"Yes; she lives near here," answered Ida, adjusting her veil with both hands, that she might thus screen her flushed face from her friend's view.
At this moment Aunt Patty stepped to one side of the road to avoid the carriage. She looked up, and a sudden smile illumined her face. But Ida looked straight ahead, without making the faintest sign of recognition, though her heart beat so loudly she felt sure Angela must hear it.
Aunt Patty stood still a moment, looking after the carriage, a stunned expression on her face. Then she walked on, clasping tightly the big box.
"She looked like a good-natured old soul," remarked Angela. "And how she stared at us, Ida! She probably doesn't see city people very often. I would like to have her costume for a masquerade."
Ida smiled faintly, but said nothing in reply. She felt that it would not be safe to trust her voice just then. And, oh! what would Aunt Patty say to her when they met again? How would she bear the look of reproach in those kind eyes?
"I wish I had even half of Cynthia's moral courage," she thought. "I was a coward to pass Aunt Patty that way.

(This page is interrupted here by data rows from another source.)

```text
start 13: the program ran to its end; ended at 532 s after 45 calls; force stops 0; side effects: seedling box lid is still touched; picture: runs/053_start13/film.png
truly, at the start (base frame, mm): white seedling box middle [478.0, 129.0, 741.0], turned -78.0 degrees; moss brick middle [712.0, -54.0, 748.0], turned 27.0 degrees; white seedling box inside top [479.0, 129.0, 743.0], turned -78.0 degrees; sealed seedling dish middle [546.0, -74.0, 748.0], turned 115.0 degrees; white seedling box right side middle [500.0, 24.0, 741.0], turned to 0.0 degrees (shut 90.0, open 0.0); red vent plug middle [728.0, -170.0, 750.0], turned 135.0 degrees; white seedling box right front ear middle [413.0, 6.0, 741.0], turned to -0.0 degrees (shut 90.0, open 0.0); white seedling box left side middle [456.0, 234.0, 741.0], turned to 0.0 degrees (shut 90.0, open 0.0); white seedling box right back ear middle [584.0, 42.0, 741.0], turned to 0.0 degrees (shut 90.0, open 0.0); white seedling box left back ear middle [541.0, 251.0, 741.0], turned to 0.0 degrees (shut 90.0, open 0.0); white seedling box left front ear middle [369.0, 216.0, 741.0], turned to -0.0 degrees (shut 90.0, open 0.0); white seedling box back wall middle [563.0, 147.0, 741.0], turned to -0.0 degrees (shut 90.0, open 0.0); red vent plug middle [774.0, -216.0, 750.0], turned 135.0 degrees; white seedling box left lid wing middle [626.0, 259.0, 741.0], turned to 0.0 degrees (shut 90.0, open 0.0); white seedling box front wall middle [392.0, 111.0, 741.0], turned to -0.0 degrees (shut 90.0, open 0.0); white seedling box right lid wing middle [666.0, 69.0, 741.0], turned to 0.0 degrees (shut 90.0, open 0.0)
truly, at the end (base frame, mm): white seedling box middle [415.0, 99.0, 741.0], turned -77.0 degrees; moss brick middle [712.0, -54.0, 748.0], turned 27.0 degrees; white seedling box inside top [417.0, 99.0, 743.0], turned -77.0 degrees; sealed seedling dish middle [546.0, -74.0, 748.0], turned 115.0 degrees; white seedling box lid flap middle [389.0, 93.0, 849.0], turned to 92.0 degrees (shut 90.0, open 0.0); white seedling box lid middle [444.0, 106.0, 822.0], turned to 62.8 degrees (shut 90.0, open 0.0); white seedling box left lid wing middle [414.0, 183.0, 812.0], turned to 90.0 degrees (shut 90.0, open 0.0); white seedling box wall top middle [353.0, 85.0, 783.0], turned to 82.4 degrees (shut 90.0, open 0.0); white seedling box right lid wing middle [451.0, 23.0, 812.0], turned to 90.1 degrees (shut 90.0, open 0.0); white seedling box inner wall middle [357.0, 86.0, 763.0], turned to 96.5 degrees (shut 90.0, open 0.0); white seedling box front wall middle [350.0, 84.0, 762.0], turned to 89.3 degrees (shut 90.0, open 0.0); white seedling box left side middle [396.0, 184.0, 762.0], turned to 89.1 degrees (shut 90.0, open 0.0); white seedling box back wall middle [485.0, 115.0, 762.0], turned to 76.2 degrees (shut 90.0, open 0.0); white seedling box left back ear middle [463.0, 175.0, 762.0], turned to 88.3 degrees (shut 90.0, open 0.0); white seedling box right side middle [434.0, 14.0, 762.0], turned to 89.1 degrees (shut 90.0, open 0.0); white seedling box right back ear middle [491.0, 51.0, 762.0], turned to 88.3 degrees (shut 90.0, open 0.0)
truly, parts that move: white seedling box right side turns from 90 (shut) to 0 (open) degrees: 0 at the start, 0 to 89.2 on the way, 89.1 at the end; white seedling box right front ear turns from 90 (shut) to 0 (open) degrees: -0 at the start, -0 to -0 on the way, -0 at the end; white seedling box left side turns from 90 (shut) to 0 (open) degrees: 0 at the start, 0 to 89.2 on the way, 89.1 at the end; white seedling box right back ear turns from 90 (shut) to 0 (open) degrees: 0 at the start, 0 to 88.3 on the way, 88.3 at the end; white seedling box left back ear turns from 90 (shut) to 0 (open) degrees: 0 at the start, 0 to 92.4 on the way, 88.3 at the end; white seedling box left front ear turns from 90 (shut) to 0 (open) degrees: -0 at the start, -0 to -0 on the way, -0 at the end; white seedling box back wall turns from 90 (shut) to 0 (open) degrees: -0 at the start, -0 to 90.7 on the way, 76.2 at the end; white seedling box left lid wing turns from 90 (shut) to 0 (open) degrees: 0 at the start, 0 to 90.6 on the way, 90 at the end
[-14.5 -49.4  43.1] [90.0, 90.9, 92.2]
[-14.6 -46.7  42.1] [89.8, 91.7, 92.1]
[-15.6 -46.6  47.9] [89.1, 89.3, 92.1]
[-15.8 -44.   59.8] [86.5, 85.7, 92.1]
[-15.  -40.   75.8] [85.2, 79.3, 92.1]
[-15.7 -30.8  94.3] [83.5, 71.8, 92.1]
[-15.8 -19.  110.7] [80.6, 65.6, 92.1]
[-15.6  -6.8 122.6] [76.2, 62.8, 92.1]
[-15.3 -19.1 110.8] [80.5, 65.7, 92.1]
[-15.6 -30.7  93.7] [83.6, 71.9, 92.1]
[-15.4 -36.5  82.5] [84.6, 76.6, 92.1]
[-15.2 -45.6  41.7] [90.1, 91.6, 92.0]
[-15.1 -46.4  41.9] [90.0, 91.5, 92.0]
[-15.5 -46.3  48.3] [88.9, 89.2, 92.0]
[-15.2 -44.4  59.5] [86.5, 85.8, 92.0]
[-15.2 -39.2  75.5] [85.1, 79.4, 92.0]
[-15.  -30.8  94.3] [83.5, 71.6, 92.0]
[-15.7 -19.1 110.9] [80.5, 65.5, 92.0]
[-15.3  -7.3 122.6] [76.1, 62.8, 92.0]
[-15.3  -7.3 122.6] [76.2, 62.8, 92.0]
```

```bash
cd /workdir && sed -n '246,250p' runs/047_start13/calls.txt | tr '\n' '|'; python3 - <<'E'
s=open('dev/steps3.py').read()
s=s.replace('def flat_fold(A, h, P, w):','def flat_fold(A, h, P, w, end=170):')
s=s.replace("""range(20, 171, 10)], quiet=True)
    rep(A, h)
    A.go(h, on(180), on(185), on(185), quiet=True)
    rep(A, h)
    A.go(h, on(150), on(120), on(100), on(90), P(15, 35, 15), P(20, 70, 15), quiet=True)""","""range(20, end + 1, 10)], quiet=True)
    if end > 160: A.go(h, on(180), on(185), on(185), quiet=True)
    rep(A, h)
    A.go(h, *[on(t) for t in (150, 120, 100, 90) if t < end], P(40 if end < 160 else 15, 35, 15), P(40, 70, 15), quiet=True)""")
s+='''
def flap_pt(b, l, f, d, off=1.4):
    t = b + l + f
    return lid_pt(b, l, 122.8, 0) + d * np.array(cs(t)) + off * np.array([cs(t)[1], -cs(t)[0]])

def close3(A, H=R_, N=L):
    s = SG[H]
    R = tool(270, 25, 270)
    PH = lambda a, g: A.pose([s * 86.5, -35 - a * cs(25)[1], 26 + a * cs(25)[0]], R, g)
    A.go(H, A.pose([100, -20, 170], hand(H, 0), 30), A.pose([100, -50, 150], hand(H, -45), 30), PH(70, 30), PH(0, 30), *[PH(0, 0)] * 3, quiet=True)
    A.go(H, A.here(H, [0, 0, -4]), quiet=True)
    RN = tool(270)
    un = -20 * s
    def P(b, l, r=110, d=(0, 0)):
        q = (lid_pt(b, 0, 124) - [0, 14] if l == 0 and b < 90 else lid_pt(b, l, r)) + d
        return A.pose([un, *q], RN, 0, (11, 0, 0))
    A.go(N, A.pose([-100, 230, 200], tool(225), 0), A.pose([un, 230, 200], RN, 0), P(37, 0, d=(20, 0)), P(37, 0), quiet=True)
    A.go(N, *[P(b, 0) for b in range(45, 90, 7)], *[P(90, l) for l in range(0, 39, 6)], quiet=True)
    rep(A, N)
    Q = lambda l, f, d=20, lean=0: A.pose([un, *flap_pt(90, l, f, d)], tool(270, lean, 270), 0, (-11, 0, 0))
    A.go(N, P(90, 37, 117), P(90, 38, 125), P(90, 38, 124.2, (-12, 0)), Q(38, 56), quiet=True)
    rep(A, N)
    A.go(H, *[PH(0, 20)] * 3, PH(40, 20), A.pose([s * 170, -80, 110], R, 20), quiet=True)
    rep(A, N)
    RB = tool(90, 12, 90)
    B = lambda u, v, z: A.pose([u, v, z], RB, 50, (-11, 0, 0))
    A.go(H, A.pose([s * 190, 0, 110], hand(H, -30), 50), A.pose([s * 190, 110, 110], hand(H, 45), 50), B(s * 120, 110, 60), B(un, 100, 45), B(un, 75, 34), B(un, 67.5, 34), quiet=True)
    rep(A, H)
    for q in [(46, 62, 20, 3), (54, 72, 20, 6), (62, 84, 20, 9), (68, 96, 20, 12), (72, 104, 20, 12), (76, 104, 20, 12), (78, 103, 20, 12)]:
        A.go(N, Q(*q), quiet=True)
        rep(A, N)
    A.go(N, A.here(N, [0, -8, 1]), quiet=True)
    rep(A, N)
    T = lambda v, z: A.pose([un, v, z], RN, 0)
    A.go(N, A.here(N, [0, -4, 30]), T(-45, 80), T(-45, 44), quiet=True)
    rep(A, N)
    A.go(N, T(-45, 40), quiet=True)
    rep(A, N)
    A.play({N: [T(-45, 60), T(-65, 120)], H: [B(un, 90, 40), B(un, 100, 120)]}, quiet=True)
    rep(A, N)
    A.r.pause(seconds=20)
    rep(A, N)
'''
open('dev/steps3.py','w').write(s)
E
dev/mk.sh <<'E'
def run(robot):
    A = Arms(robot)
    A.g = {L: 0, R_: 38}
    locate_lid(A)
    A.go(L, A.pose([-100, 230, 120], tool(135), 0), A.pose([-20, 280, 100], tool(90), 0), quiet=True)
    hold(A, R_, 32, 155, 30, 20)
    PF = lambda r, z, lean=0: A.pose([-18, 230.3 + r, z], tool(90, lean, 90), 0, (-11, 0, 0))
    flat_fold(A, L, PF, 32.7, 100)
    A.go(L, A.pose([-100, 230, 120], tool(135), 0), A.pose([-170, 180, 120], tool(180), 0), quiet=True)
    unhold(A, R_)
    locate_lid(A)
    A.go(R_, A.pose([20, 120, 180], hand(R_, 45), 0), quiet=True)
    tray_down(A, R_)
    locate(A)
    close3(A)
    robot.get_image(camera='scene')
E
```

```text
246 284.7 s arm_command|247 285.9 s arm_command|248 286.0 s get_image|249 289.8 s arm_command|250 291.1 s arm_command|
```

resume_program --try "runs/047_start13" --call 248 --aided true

But there is a taint in my blood, I do believe." But she did not yet realize that it was the taint of selfishness, vanity, and love of luxury, from which grave faults all the unkind and ugly acts of the past three weeks had sprung.
Angela Leverton insisted that Ida should accompany her to Mrs. Lennox's to luncheon, saying that Mrs. Lennox had told her to extend the invitation; and thus it happened that it was late in the afternoon when Ida returned home.
All day she had thought of little else save that unfortunate meeting on the road with Aunt Patty, and she was prepared for coldness and perhaps reproaches—which she felt she richly deserved.
She was ashamed as well as relieved when her aunt greeted her as kindly as ever, and Cynthia assured her that they had both "missed her dreadfully." Evidently Aunt Patty had kept the occurrence of the morning to herself.